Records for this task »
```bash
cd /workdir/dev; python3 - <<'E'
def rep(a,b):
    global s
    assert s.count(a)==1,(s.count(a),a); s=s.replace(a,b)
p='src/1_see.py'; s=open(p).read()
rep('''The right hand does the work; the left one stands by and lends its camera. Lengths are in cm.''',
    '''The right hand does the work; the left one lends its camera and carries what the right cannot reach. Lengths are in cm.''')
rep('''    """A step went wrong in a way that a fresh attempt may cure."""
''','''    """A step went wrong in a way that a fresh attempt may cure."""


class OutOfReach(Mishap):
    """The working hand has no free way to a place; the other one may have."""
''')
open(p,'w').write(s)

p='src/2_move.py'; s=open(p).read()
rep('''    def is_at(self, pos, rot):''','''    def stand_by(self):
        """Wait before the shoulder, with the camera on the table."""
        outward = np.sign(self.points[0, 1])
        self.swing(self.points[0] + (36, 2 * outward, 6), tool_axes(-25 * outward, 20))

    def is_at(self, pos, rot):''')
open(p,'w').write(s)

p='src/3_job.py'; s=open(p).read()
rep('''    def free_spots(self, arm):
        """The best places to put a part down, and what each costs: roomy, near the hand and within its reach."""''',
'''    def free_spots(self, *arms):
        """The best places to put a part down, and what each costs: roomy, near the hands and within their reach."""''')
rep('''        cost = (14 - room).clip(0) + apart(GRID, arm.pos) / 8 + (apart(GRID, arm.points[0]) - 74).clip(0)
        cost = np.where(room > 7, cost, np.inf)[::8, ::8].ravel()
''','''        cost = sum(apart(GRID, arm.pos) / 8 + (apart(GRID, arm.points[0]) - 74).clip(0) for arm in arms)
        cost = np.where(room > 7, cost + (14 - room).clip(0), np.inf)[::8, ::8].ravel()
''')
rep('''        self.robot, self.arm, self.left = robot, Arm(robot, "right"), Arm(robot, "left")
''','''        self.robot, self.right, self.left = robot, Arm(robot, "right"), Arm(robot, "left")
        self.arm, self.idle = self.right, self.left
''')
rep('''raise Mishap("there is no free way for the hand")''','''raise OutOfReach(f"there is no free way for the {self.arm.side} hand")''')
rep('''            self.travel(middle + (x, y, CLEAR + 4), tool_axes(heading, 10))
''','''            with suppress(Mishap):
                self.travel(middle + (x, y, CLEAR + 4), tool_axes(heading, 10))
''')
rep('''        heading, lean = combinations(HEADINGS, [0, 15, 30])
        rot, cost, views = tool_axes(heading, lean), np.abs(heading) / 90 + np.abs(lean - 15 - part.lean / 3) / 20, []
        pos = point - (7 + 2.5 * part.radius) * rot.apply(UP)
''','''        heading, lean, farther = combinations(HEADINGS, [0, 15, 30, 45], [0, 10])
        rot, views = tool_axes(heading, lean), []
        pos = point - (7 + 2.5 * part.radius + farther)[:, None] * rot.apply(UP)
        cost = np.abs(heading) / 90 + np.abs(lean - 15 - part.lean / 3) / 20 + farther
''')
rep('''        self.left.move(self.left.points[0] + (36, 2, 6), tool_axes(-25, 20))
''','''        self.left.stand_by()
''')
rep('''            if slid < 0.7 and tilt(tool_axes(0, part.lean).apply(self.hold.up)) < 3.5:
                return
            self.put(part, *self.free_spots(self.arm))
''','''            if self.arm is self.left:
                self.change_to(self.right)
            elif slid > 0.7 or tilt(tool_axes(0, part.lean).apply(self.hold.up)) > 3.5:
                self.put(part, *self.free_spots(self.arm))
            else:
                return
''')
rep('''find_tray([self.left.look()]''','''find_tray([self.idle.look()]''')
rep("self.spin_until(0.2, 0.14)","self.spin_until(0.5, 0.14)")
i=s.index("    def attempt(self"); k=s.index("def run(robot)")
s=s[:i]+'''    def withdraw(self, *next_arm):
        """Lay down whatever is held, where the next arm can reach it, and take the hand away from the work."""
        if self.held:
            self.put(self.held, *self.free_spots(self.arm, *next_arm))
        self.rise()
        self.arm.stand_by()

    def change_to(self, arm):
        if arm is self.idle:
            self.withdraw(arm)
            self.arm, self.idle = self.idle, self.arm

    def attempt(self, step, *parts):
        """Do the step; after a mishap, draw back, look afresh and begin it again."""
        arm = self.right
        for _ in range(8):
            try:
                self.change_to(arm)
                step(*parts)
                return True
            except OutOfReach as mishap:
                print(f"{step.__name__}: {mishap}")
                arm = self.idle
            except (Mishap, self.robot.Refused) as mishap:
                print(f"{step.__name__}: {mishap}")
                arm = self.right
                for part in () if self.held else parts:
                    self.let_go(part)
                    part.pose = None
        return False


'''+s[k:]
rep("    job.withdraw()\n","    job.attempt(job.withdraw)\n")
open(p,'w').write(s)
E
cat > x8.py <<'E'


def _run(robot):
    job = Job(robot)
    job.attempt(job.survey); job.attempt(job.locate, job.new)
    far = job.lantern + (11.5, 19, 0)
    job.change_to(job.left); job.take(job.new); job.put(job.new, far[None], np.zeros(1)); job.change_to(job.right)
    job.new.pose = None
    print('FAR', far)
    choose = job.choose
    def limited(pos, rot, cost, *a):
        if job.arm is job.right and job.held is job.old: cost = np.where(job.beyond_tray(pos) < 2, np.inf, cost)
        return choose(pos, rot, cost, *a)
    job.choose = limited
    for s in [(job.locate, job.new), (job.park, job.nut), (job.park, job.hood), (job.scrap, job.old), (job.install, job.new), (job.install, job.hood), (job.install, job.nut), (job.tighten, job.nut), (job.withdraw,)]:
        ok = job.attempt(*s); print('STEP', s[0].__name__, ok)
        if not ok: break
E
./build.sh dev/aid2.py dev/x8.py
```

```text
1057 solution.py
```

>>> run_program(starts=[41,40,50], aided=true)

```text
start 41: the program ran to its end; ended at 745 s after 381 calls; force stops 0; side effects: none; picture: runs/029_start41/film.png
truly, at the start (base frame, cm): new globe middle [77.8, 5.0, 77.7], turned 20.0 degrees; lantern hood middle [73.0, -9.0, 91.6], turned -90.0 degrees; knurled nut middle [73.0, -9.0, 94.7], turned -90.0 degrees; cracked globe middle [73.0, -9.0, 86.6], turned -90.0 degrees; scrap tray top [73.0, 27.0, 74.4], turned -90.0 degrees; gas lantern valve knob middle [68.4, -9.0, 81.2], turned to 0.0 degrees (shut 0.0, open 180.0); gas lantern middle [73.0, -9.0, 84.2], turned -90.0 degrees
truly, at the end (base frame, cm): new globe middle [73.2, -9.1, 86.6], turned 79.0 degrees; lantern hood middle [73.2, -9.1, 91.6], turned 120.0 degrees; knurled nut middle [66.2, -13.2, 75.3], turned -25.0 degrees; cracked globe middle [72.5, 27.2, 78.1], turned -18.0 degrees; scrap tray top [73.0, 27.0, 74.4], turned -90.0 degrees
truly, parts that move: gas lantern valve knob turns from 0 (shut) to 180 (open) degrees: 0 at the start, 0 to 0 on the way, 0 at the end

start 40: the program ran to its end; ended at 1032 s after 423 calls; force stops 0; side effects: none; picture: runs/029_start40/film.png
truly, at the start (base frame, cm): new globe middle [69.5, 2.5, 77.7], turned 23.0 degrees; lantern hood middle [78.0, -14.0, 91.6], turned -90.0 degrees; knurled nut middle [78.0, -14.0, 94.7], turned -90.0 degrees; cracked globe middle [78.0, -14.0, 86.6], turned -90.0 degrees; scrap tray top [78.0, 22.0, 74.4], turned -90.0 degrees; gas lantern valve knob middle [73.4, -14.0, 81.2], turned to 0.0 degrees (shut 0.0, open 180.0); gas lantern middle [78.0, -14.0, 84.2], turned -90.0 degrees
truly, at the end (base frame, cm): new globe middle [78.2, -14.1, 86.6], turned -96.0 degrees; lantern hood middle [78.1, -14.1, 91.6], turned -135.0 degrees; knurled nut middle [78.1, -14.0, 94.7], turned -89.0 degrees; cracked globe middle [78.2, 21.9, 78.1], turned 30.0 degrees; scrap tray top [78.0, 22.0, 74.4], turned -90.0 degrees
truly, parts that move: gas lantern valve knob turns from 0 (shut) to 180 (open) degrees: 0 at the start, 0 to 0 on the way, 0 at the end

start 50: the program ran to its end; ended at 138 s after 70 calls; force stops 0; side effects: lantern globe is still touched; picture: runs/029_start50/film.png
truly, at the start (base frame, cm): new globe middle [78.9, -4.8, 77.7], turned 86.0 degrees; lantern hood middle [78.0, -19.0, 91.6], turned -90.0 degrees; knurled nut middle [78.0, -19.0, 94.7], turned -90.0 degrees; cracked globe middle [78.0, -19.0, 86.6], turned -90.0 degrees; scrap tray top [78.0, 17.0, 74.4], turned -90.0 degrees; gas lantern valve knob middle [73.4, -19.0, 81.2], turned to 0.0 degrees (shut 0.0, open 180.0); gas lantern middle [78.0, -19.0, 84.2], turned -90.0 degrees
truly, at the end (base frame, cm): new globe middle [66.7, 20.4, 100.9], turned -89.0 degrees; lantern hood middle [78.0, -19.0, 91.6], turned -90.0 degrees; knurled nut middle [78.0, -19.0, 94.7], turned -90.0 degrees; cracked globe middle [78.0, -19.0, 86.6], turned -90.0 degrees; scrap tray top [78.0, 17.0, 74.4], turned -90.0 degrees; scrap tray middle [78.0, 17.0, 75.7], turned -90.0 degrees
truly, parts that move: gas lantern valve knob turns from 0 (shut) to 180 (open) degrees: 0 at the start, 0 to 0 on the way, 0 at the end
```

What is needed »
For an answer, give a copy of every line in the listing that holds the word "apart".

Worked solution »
rep('''        cost = (14 - room).clip(0) + apart(GRID, arm.pos) / 8 + (apart(GRID, arm.points[0]) - 74).clip(0)
''','''        cost = sum(apart(GRID, arm.pos) / 8 + (apart(GRID, arm.points[0]) - 74).clip(0) for arm in arms)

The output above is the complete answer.